Moreover, in Schneller v. Hayes, 176 Wash. 115, 119-21, 28 P.2d 273 (1934)
this court held that a promise of employment which could be terminated at
the employer's pleasure was not adequate consideration for an employee's
promise not to compete, even though the employee received instruction and
work-related experience during the routine course of his employment.  The
agreement in Schneller, like the agreement at issue here, was "wholly
lacking in consideration" because it "promised {the employee} nothing in
the way of future employment, and {moreover} stipulated nothing as to
wages."  Schneller, 176 Wash. at 118-19.  In sum, this court has never held
that continued employment alone is sufficient consideration to uphold a
noncompete agreement, and we should be careful not to suggest otherwise.

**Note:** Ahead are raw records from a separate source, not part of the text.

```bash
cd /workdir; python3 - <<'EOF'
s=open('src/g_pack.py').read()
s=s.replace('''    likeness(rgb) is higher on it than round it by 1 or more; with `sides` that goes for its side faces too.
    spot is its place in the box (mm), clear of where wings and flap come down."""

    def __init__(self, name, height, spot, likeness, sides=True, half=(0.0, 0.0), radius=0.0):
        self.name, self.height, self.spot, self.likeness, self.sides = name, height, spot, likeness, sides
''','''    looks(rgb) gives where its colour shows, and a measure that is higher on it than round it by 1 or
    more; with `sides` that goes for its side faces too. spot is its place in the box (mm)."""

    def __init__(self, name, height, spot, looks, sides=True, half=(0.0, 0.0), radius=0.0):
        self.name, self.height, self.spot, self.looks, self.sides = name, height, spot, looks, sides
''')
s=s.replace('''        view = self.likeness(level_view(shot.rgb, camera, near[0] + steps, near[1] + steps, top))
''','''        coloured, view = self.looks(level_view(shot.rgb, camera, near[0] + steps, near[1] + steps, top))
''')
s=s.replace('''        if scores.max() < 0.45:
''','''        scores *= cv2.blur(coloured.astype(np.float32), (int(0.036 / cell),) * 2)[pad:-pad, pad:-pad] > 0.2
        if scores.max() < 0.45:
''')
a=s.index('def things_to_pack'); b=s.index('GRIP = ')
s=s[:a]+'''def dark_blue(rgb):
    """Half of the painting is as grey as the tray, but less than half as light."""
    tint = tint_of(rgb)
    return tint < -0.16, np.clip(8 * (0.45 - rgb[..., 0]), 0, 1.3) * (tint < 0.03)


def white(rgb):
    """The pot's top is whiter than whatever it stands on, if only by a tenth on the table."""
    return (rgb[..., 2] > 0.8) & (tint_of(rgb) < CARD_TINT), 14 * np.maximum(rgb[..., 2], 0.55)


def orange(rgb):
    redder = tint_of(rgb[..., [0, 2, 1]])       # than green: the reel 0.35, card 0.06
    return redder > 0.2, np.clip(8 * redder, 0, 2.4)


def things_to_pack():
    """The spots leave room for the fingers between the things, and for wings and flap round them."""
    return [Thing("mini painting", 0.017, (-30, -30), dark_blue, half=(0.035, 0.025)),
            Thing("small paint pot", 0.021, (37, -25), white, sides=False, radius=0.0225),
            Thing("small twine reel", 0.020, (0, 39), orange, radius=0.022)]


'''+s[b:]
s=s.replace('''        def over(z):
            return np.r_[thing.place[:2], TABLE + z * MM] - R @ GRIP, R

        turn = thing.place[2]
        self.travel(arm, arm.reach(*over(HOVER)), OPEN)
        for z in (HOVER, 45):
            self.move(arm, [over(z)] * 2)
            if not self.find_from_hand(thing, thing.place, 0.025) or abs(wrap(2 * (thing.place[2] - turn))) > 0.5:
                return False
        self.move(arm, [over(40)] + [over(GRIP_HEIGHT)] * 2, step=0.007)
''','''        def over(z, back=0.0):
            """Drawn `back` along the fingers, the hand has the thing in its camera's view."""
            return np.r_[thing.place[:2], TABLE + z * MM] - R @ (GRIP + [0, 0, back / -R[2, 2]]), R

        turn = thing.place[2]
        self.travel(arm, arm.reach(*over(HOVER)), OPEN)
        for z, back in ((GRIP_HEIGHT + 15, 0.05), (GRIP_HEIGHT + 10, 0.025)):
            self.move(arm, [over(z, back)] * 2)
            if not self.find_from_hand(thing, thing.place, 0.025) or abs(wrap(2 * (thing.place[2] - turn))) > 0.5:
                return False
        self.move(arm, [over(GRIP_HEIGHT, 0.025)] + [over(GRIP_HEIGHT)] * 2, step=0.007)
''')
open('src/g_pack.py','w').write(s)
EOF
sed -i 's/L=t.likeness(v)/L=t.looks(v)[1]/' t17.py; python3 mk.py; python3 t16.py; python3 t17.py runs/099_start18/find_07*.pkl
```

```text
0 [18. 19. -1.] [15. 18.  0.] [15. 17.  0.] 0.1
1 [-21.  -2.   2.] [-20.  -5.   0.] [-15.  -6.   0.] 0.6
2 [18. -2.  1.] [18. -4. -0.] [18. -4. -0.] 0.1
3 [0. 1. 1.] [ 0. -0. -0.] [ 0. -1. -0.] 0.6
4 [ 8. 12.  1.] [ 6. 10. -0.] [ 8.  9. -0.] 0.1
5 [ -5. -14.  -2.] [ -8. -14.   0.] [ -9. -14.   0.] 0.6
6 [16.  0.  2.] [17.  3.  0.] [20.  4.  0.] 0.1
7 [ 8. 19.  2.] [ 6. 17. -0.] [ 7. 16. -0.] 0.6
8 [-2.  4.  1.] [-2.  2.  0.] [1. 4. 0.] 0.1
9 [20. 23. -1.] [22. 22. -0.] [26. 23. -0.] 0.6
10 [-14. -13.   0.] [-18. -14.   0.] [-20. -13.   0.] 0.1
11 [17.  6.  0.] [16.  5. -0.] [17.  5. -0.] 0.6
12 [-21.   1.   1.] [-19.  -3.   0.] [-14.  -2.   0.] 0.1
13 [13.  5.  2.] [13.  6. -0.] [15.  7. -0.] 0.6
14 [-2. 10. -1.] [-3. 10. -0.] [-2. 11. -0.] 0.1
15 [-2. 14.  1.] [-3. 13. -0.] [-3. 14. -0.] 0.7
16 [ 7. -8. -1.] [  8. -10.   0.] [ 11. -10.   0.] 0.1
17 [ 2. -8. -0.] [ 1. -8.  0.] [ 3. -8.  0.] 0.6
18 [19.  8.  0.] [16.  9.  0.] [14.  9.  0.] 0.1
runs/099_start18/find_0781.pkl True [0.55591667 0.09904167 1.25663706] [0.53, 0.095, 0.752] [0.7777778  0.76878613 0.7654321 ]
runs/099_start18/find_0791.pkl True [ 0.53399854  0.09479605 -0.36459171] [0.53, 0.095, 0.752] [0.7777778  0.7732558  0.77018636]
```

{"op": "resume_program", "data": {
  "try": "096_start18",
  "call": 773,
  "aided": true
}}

While largely overlooked in the majority's analysis, a covenant not to
compete is also unenforceable if unreasonable.  Sheppard v. Blackstak
Lunber Co., 85 Wn.2d 929, 931, 540 P.2d 1373 (1975); Racine, 141 Wash. at
611, Wood, 73 Wn.2d 307, Knight, 37 Wn. App at 369. Recognizing this fact,
the majority acknowledges that only "noncompete agreements that are validly
formed and are reasonable" will be enforced.  Majority at 5 (emphasis
added).  The majority's focus on the absence of consideration should
therefore not be interpreted to suggest that the agreement at issue here
would be made enforceable merely by the addition of consideration in the
form of "increased wages, a promotion, a bonus, a fixed term of employment,
or perhaps access to protected information."  Majority at 6.  A restrictive
covenant that is unreasonable is unenforceable even where the requirements
of consideration are met.
Whether a noncompete agreement is reasonable is a matter of law to be
decided by the courts.  Knight, 37 Wn. App. at 368; Marquez v. Univ. of
Washington, 32 Wn. App. 302, 648 P.2d 94 (1982); Alexander & Alexander,
Inc. v. Wohlman, 19 Wn. App. 670, 578 P.2d 530 (1978).  Agreements cannot
be more restrictive than is reasonably necessary to protect the legitimate
business interests of employers.  Racine, 141 Wash. at 612; Wood, 73 Wn.2d
at 312; Sheppard, 85 Wn.2d at 931-33; Knight, 37 Wn. App. at 369.  The test
for reasonableness takes into account "whether or not the restraint is
necessary for the protection of the business or good will of the employer,"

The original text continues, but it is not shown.